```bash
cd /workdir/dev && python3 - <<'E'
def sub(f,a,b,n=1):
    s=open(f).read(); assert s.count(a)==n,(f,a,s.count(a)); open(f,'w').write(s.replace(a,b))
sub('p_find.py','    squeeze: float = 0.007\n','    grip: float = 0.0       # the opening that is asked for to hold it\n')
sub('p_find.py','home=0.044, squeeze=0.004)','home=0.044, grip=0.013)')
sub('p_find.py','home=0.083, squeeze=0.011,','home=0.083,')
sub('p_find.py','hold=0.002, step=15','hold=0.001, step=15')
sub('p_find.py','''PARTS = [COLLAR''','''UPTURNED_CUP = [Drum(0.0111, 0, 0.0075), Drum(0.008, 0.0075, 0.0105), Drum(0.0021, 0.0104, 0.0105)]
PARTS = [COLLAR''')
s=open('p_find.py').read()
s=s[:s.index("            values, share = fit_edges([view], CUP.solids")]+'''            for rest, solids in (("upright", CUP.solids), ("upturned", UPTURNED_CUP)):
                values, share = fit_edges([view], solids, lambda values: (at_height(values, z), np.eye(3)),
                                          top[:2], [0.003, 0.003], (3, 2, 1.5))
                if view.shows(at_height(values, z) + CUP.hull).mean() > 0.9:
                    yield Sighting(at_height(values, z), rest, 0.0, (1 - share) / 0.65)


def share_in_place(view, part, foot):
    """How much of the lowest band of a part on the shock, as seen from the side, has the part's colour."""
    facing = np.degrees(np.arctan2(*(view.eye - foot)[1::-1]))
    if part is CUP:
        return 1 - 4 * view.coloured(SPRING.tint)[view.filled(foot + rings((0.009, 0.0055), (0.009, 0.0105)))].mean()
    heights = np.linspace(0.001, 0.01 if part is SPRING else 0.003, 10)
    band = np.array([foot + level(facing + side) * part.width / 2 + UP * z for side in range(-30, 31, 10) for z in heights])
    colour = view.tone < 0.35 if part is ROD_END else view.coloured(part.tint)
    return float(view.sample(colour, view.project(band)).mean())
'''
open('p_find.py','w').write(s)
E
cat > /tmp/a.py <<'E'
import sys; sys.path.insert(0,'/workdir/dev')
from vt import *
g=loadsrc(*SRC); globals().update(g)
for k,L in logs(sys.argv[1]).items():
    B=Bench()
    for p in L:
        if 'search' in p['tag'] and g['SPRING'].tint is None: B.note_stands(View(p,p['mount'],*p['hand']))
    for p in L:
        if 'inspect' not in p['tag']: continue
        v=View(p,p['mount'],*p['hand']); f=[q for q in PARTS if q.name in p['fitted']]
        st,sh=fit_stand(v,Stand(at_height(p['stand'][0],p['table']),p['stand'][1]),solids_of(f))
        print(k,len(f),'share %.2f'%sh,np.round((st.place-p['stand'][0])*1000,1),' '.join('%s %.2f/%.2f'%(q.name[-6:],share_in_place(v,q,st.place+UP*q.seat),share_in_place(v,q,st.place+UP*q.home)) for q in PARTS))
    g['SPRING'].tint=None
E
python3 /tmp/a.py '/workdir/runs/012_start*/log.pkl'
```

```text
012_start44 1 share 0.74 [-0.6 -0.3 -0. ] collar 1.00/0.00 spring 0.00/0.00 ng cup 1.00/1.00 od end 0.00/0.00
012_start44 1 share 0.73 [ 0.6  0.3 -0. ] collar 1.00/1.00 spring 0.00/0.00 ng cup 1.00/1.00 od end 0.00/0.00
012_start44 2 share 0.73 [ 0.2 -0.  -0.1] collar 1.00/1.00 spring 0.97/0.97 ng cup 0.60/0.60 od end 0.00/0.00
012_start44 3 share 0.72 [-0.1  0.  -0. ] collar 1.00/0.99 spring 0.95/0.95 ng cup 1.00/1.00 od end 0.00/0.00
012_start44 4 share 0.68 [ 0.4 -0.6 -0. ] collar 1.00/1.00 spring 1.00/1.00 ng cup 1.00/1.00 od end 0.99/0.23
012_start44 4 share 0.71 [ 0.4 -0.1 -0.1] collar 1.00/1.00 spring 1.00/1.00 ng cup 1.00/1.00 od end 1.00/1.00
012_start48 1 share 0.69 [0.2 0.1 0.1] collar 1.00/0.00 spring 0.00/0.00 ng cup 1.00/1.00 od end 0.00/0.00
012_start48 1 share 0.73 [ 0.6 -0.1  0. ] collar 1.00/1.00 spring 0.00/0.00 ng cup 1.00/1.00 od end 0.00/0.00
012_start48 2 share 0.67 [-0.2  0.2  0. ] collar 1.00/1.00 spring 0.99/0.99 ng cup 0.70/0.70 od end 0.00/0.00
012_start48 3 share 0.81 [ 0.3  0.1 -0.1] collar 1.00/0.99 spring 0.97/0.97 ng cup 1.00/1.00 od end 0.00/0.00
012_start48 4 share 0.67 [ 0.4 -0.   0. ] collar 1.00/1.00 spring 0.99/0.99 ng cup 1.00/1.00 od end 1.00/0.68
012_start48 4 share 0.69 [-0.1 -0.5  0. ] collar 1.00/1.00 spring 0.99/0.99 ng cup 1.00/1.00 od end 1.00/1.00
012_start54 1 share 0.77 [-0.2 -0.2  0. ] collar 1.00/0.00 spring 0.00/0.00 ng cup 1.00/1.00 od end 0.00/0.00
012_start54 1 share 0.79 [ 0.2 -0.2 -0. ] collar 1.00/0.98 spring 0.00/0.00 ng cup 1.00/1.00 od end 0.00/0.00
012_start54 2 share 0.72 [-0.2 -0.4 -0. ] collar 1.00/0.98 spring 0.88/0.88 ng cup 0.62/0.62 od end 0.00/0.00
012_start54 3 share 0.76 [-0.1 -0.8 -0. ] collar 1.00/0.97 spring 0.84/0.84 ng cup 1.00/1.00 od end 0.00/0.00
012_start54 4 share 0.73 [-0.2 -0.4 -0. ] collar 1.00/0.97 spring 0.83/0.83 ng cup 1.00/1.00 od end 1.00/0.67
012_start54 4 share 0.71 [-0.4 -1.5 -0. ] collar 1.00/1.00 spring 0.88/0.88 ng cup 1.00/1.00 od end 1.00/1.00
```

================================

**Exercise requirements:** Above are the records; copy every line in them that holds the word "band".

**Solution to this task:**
    """How much of the lowest band of a part on the shock, as seen from the side, has the part's colour."""
    band = np.array([foot + level(facing + side) * part.width / 2 + UP * z for side in range(-30, 31, 10) for z in heights])
    return float(view.sample(colour, view.project(band)).mean())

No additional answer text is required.